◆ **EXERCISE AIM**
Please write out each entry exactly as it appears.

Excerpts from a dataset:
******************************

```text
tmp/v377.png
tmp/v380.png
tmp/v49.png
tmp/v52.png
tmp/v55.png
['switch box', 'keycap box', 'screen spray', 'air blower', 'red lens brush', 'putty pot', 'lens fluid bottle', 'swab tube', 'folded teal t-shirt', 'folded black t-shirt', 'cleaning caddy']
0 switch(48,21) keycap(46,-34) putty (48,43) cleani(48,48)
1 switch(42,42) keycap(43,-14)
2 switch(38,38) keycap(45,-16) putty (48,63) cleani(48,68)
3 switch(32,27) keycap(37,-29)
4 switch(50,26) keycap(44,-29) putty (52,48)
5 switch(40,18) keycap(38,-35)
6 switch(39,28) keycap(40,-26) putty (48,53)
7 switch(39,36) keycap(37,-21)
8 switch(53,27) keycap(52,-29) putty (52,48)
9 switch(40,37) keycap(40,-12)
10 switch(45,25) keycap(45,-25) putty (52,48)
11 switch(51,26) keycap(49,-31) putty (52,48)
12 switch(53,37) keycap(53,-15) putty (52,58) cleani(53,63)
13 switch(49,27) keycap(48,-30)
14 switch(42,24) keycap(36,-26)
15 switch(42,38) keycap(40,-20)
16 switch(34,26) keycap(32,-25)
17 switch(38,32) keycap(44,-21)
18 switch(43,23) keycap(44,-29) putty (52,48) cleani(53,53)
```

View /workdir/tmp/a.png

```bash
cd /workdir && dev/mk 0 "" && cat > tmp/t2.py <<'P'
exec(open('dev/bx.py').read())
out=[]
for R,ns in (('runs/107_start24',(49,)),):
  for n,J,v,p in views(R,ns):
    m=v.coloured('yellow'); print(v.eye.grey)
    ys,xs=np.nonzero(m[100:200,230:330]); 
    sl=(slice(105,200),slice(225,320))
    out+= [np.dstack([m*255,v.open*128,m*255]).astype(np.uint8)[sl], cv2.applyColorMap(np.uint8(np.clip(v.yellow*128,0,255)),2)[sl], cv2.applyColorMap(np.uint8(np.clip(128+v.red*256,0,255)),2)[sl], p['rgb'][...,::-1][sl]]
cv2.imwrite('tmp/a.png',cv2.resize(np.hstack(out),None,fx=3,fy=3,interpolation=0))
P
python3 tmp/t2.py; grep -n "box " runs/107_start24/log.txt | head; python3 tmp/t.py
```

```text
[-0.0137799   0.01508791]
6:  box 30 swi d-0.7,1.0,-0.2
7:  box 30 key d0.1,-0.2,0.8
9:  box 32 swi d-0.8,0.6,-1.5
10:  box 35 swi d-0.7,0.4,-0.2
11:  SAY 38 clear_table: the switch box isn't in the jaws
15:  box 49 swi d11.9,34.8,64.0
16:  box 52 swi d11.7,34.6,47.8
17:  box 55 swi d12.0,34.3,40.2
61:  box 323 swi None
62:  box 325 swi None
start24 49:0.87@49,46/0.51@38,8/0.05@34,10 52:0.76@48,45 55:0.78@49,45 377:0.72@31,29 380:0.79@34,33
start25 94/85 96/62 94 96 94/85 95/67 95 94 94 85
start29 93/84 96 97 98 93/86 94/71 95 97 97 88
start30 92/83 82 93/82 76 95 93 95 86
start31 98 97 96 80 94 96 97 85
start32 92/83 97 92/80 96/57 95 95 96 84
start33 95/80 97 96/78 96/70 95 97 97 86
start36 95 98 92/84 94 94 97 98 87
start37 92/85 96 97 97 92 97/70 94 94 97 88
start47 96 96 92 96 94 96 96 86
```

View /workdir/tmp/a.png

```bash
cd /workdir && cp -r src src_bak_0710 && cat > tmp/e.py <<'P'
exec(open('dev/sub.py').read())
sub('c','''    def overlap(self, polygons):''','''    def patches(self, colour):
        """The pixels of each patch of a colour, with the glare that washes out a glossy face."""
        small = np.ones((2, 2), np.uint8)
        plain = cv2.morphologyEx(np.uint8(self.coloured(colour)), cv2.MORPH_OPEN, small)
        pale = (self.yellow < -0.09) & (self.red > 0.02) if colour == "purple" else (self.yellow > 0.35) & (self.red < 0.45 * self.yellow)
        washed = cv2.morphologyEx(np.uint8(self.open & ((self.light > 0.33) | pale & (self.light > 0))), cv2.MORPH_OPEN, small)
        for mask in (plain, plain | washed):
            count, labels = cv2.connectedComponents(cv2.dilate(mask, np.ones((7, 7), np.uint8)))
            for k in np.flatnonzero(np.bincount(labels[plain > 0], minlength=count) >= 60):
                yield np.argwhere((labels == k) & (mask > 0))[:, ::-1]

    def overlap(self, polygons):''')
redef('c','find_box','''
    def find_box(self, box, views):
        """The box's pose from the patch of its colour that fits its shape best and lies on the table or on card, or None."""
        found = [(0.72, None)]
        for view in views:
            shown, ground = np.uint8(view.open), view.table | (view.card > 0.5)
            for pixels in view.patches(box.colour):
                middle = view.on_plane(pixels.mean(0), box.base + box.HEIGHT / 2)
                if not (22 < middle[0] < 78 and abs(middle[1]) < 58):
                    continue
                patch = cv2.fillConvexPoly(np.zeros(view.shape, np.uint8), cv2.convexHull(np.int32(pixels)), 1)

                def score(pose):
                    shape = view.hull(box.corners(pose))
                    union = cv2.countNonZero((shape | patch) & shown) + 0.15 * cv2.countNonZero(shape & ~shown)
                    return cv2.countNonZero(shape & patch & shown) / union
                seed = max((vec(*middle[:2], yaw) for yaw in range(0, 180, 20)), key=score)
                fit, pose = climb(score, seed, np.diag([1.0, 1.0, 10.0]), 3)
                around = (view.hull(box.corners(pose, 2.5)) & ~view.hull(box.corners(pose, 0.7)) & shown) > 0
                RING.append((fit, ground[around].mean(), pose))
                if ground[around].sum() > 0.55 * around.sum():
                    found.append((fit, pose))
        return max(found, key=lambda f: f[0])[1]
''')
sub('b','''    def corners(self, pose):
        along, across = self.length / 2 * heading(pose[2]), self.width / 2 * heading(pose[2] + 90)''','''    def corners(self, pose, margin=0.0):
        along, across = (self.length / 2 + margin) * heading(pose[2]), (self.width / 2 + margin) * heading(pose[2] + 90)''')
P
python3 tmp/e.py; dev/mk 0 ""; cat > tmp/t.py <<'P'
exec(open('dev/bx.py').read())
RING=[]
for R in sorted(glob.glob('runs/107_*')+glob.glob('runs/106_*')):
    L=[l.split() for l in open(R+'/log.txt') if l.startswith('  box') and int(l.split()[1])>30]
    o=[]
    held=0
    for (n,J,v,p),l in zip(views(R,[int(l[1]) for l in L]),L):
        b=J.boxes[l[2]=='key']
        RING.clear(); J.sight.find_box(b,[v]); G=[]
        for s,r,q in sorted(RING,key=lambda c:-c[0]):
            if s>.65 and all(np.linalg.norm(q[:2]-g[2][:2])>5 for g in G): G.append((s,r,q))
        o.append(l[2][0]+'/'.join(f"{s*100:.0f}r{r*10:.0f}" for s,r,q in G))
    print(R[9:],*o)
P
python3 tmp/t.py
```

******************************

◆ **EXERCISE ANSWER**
```text
tmp/v377.png
tmp/v380.png
tmp/v49.png
tmp/v52.png
tmp/v55.png
['switch box', 'keycap box', 'screen spray', 'air blower', 'red lens brush', 'putty pot', 'lens fluid bottle', 'swab tube', 'folded teal t-shirt', 'folded black t-shirt', 'cleaning caddy']
0 switch(48,21) keycap(46,-34) putty (48,43) cleani(48,48)
1 switch(42,42) keycap(43,-14)
2 switch(38,38) keycap(45,-16) putty (48,63) cleani(48,68)
3 switch(32,27) keycap(37,-29)
4 switch(50,26) keycap(44,-29) putty (52,48)
5 switch(40,18) keycap(38,-35)
6 switch(39,28) keycap(40,-26) putty (48,53)
7 switch(39,36) keycap(37,-21)
8 switch(53,27) keycap(52,-29) putty (52,48)
9 switch(40,37) keycap(40,-12)
10 switch(45,25) keycap(45,-25) putty (52,48)
11 switch(51,26) keycap(49,-31) putty (52,48)
12 switch(53,37) keycap(53,-15) putty (52,58) cleani(53,63)
13 switch(49,27) keycap(48,-30)
14 switch(42,24) keycap(36,-26)
15 switch(42,38) keycap(40,-20)
16 switch(34,26) keycap(32,-25)
17 switch(38,32) keycap(44,-21)
18 switch(43,23) keycap(44,-29) putty (52,48) cleani(53,53)
```

View /workdir/tmp/a.png

```bash
cd /workdir && dev/mk 0 "" && cat > tmp/t2.py <<'P'
exec(open('dev/bx.py').read())
out=[]
for R,ns in (('runs/107_start24',(49,)),):
  for n,J,v,p in views(R,ns):
    m=v.coloured('yellow'); print(v.eye.grey)
    ys,xs=np.nonzero(m[100:200,230:330]); 
    sl=(slice(105,200),slice(225,320))
    out+= [np.dstack([m*255,v.open*128,m*255]).astype(np.uint8)[sl], cv2.applyColorMap(np.uint8(np.clip(v.yellow*128,0,255)),2)[sl], cv2.applyColorMap(np.uint8(np.clip(128+v.red*256,0,255)),2)[sl], p['rgb'][...,::-1][sl]]
cv2.imwrite('tmp/a.png',cv2.resize(np.hstack(out),None,fx=3,fy=3,interpolation=0))
P
python3 tmp/t2.py; grep -n "box " runs/107_start24/log.txt | head; python3 tmp/t.py
```

```text
[-0.0137799   0.01508791]
6:  box 30 swi d-0.7,1.0,-0.2
7:  box 30 key d0.1,-0.2,0.8
9:  box 32 swi d-0.8,0.6,-1.5
10:  box 35 swi d-0.7,0.4,-0.2
11:  SAY 38 clear_table: the switch box isn't in the jaws
15:  box 49 swi d11.9,34.8,64.0
16:  box 52 swi d11.7,34.6,47.8
17:  box 55 swi d12.0,34.3,40.2
61:  box 323 swi None
62:  box 325 swi None
start24 49:0.87@49,46/0.51@38,8/0.05@34,10 52:0.76@48,45 55:0.78@49,45 377:0.72@31,29 380:0.79@34,33
start25 94/85 96/62 94 96 94/85 95/67 95 94 94 85
start29 93/84 96 97 98 93/86 94/71 95 97 97 88
start30 92/83 82 93/82 76 95 93 95 86
start31 98 97 96 80 94 96 97 85
start32 92/83 97 92/80 96/57 95 95 96 84
start33 95/80 97 96/78 96/70 95 97 97 86
start36 95 98 92/84 94 94 97 98 87
start37 92/85 96 97 97 92 97/70 94 94 97 88
start47 96 96 92 96 94 96 96 86
```

View /workdir/tmp/a.png

```bash
cd /workdir && cp -r src src_bak_0710 && cat > tmp/e.py <<'P'
exec(open('dev/sub.py').read())
sub('c','''    def overlap(self, polygons):''','''    def patches(self, colour):
        """The pixels of each patch of a colour, with the glare that washes out a glossy face."""
        small = np.ones((2, 2), np.uint8)
        plain = cv2.morphologyEx(np.uint8(self.coloured(colour)), cv2.MORPH_OPEN, small)
        pale = (self.yellow < -0.09) & (self.red > 0.02) if colour == "purple" else (self.yellow > 0.35) & (self.red < 0.45 * self.yellow)
        washed = cv2.morphologyEx(np.uint8(self.open & ((self.light > 0.33) | pale & (self.light > 0))), cv2.MORPH_OPEN, small)
        for mask in (plain, plain | washed):
            count, labels = cv2.connectedComponents(cv2.dilate(mask, np.ones((7, 7), np.uint8)))
            for k in np.flatnonzero(np.bincount(labels[plain > 0], minlength=count) >= 60):
                yield np.argwhere((labels == k) & (mask > 0))[:, ::-1]

    def overlap(self, polygons):''')
redef('c','find_box','''
    def find_box(self, box, views):
        """The box's pose from the patch of its colour that fits its shape best and lies on the table or on card, or None."""
        found = [(0.72, None)]
        for view in views:
            shown, ground = np.uint8(view.open), view.table | (view.card > 0.5)
            for pixels in view.patches(box.colour):
                middle = view.on_plane(pixels.mean(0), box.base + box.HEIGHT / 2)
                if not (22 < middle[0] < 78 and abs(middle[1]) < 58):
                    continue
                patch = cv2.fillConvexPoly(np.zeros(view.shape, np.uint8), cv2.convexHull(np.int32(pixels)), 1)

                def score(pose):
                    shape = view.hull(box.corners(pose))
                    union = cv2.countNonZero((shape | patch) & shown) + 0.15 * cv2.countNonZero(shape & ~shown)
                    return cv2.countNonZero(shape & patch & shown) / union
                seed = max((vec(*middle[:2], yaw) for yaw in range(0, 180, 20)), key=score)
                fit, pose = climb(score, seed, np.diag([1.0, 1.0, 10.0]), 3)
                around = (view.hull(box.corners(pose, 2.5)) & ~view.hull(box.corners(pose, 0.7)) & shown) > 0
                RING.append((fit, ground[around].mean(), pose))
                if ground[around].sum() > 0.55 * around.sum():
                    found.append((fit, pose))
        return max(found, key=lambda f: f[0])[1]
''')
sub('b','''    def corners(self, pose):
        along, across = self.length / 2 * heading(pose[2]), self.width / 2 * heading(pose[2] + 90)''','''    def corners(self, pose, margin=0.0):
        along, across = (self.length / 2 + margin) * heading(pose[2]), (self.width / 2 + margin) * heading(pose[2] + 90)''')
P
python3 tmp/e.py; dev/mk 0 ""; cat > tmp/t.py <<'P'
exec(open('dev/bx.py').read())
RING=[]
for R in sorted(glob.glob('runs/107_*')+glob.glob('runs/106_*')):
    L=[l.split() for l in open(R+'/log.txt') if l.startswith('  box') and int(l.split()[1])>30]
    o=[]
    held=0
    for (n,J,v,p),l in zip(views(R,[int(l[1]) for l in L]),L):
        b=J.boxes[l[2]=='key']
        RING.clear(); J.sight.find_box(b,[v]); G=[]
        for s,r,q in sorted(RING,key=lambda c:-c[0]):
            if s>.65 and all(np.linalg.norm(q[:2]-g[2][:2])>5 for g in G): G.append((s,r,q))
        o.append(l[2][0]+'/'.join(f"{s*100:.0f}r{r*10:.0f}" for s,r,q in G))
    print(R[9:],*o)
P
python3 tmp/t.py
```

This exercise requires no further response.